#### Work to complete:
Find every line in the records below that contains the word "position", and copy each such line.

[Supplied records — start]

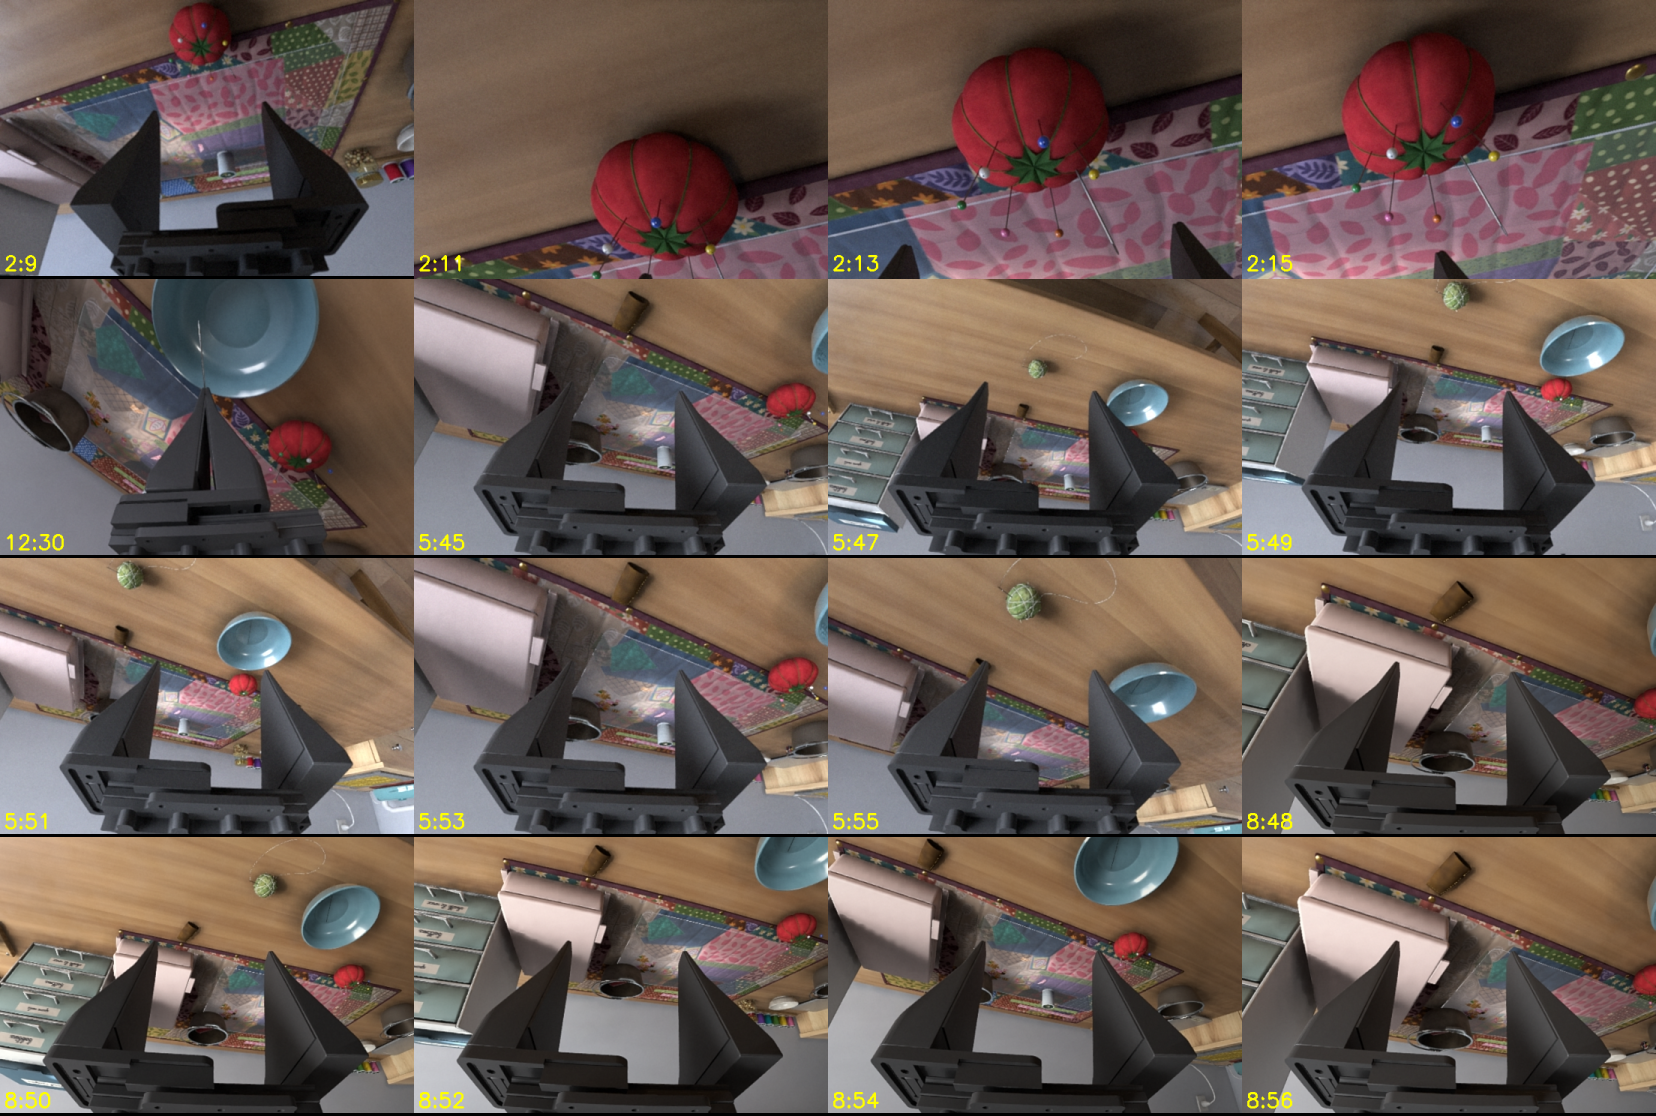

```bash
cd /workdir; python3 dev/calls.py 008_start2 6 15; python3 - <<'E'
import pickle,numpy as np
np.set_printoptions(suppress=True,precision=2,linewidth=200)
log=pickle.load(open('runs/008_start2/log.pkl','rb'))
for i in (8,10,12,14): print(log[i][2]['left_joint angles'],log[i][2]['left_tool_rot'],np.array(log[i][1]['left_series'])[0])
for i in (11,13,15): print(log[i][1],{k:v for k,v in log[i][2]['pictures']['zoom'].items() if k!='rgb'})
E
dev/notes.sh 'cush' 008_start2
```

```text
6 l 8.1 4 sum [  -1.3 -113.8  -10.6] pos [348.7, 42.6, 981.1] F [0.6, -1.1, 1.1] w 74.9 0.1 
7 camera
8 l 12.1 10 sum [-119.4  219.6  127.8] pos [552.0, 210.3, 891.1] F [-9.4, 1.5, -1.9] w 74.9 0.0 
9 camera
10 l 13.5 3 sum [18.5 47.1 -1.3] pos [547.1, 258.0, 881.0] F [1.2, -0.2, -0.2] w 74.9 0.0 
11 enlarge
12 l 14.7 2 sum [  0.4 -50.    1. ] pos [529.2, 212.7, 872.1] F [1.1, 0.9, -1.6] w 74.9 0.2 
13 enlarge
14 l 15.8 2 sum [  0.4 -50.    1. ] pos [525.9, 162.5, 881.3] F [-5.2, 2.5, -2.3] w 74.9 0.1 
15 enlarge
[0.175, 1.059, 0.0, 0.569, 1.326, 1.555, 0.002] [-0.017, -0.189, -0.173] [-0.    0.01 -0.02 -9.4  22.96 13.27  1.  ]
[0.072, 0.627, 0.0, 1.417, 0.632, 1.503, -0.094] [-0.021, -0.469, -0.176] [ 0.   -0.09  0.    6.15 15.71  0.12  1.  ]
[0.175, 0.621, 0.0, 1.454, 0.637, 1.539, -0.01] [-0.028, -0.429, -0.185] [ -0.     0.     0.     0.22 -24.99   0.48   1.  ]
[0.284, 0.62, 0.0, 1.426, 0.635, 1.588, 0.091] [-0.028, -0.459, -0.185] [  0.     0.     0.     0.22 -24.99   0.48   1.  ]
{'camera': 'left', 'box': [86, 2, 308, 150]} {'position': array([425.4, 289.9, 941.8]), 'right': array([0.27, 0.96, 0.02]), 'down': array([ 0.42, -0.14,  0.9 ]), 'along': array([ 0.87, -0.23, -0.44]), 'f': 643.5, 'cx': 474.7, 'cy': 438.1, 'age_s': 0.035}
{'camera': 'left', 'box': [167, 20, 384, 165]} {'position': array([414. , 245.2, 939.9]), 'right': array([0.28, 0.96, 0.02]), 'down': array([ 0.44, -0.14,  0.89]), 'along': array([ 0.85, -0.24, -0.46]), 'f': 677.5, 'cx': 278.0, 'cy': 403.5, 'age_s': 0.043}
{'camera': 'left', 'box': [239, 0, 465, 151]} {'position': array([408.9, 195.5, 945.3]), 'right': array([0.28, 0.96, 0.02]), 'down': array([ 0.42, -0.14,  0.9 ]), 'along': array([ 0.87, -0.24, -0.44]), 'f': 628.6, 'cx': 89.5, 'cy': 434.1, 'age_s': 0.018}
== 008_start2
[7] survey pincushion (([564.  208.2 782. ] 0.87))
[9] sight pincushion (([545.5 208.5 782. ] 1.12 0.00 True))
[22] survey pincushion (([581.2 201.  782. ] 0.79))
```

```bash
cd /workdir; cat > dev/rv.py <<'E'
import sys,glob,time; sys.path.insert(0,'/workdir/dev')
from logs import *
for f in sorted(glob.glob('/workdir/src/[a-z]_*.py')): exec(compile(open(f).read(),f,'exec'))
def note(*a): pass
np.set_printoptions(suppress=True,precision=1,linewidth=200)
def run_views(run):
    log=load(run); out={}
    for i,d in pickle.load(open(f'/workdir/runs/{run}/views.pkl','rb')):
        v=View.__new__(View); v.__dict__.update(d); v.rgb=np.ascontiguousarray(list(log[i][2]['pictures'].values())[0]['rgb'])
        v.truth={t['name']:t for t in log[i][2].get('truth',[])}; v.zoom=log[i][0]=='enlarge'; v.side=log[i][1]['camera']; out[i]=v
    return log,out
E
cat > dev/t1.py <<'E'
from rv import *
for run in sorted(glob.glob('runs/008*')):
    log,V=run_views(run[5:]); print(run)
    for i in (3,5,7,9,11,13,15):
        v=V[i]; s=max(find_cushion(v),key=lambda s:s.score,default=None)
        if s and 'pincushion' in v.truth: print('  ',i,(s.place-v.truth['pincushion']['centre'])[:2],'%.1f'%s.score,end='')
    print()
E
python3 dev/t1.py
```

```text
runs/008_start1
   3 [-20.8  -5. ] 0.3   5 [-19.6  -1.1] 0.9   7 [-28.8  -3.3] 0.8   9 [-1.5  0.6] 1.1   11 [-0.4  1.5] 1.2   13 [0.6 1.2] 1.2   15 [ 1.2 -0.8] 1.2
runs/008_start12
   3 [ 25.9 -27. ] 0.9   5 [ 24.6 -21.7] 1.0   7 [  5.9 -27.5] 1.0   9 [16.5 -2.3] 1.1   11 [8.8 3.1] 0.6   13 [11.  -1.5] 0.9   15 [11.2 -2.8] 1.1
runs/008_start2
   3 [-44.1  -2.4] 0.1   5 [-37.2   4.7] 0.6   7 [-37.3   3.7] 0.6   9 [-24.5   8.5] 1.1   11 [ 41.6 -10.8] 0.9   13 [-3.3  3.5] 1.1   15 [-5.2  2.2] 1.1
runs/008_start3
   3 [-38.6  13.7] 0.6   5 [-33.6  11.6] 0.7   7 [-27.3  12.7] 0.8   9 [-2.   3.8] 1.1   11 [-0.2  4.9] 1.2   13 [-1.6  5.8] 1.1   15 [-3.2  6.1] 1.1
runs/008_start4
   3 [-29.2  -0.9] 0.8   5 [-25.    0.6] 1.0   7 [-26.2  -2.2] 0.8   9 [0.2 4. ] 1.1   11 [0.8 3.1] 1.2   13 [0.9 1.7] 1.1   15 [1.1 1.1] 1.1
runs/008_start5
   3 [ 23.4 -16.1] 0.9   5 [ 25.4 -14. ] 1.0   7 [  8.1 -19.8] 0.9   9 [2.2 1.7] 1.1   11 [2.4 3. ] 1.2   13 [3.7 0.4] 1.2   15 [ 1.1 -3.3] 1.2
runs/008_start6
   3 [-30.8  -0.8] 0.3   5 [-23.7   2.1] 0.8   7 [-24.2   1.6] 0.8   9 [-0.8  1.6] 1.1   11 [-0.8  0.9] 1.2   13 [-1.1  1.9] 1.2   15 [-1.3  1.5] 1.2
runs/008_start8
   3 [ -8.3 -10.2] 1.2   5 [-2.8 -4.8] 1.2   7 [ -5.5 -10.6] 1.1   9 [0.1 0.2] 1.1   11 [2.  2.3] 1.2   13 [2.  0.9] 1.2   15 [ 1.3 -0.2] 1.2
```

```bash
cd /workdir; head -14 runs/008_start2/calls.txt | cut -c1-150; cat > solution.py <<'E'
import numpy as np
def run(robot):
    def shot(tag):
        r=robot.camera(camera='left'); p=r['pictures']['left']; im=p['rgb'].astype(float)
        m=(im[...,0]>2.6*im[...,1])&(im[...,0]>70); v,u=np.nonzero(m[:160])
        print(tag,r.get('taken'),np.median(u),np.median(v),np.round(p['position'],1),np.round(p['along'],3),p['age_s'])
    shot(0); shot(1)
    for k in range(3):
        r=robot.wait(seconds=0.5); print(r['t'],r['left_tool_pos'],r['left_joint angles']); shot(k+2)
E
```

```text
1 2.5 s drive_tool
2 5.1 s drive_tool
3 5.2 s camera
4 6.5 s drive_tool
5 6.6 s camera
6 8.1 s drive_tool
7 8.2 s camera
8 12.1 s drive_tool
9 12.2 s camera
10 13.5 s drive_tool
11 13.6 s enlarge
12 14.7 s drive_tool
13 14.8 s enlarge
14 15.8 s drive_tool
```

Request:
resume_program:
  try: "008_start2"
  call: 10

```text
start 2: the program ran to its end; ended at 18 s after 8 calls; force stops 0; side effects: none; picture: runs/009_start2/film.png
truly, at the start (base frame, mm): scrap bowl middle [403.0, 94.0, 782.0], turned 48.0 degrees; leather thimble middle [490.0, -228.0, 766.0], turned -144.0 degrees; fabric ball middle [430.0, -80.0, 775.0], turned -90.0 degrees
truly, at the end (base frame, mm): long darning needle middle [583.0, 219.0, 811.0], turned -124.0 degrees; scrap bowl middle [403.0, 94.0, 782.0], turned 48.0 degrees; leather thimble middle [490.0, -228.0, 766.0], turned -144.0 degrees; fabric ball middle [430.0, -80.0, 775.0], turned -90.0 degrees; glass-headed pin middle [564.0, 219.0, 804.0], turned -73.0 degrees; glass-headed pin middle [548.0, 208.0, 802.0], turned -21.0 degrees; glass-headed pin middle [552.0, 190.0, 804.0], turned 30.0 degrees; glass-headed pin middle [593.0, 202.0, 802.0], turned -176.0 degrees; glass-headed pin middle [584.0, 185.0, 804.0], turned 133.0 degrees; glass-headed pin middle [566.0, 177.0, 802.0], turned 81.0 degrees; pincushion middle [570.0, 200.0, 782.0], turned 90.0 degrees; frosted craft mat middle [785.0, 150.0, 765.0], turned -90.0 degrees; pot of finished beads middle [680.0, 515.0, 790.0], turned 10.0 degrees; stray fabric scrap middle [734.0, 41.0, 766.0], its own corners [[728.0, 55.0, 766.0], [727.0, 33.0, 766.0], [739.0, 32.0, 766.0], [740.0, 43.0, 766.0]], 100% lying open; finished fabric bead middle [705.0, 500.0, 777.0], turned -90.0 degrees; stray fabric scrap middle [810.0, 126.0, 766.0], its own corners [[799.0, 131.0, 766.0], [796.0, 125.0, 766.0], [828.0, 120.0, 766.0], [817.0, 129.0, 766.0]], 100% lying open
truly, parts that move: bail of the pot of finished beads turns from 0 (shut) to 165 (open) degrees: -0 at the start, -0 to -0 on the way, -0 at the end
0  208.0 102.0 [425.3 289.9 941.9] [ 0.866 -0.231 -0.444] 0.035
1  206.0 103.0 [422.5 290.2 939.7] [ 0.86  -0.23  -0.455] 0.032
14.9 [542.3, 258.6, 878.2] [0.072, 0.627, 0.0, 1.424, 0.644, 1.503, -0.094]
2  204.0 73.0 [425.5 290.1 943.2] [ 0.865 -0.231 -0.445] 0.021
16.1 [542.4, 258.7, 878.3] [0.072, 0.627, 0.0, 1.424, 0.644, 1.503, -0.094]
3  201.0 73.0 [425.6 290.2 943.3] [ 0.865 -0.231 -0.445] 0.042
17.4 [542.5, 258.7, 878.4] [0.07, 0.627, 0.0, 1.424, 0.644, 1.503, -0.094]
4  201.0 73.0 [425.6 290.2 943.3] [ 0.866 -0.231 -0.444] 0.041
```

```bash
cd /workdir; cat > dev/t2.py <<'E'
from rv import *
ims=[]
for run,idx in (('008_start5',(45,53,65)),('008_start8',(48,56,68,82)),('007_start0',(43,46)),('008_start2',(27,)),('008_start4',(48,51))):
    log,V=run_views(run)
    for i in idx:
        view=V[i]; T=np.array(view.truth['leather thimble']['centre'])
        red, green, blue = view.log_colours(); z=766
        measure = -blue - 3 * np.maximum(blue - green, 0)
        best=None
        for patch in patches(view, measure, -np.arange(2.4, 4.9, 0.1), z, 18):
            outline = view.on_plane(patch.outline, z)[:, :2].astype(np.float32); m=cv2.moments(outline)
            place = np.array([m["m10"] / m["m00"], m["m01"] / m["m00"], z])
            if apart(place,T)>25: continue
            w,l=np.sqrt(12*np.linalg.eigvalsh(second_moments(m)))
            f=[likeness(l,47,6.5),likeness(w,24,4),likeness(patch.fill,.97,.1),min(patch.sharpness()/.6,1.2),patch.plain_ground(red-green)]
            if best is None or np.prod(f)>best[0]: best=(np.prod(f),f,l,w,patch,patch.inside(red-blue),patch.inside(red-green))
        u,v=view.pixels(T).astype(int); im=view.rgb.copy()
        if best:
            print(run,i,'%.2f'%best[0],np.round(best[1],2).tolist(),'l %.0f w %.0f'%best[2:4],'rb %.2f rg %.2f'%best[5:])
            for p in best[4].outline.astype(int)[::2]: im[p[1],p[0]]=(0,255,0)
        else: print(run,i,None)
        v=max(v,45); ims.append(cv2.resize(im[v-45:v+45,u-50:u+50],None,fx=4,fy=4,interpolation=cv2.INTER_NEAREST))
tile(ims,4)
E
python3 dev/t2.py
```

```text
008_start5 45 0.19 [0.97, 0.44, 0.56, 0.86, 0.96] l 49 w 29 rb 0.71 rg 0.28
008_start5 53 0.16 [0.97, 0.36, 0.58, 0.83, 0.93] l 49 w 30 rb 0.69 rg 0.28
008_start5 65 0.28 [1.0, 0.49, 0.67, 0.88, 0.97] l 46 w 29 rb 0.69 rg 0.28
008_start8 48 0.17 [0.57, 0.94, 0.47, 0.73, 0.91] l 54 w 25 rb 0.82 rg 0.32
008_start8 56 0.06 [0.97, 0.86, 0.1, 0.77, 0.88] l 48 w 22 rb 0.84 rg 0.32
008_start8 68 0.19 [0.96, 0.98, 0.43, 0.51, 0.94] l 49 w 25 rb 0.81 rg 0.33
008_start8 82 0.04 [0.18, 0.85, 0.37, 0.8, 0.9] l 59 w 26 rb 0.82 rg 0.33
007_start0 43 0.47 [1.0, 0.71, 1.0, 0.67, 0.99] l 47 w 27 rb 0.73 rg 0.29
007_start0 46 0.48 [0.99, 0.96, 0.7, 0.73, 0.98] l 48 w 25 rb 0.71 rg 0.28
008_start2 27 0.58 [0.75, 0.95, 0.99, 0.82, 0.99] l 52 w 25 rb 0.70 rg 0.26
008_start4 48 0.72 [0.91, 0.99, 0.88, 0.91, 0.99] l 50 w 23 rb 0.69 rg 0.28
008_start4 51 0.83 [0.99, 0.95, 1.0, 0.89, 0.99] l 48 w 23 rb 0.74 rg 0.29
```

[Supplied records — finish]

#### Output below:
{'camera': 'left', 'box': [86, 2, 308, 150]} {'position': array([425.4, 289.9, 941.8]), 'right': array([0.27, 0.96, 0.02]), 'down': array([ 0.42, -0.14,  0.9 ]), 'along': array([ 0.87, -0.23, -0.44]), 'f': 643.5, 'cx': 474.7, 'cy': 438.1, 'age_s': 0.035}
{'camera': 'left', 'box': [167, 20, 384, 165]} {'position': array([414. , 245.2, 939.9]), 'right': array([0.28, 0.96, 0.02]), 'down': array([ 0.44, -0.14,  0.89]), 'along': array([ 0.85, -0.24, -0.46]), 'f': 677.5, 'cx': 278.0, 'cy': 403.5, 'age_s': 0.043}
{'camera': 'left', 'box': [239, 0, 465, 151]} {'position': array([408.9, 195.5, 945.3]), 'right': array([0.28, 0.96, 0.02]), 'down': array([ 0.42, -0.14,  0.9 ]), 'along': array([ 0.87, -0.24, -0.44]), 'f': 628.6, 'cx': 89.5, 'cy': 434.1, 'age_s': 0.018}
        print(tag,r.get('taken'),np.median(u),np.median(v),np.round(p['position'],1),np.round(p['along'],3),p['age_s'])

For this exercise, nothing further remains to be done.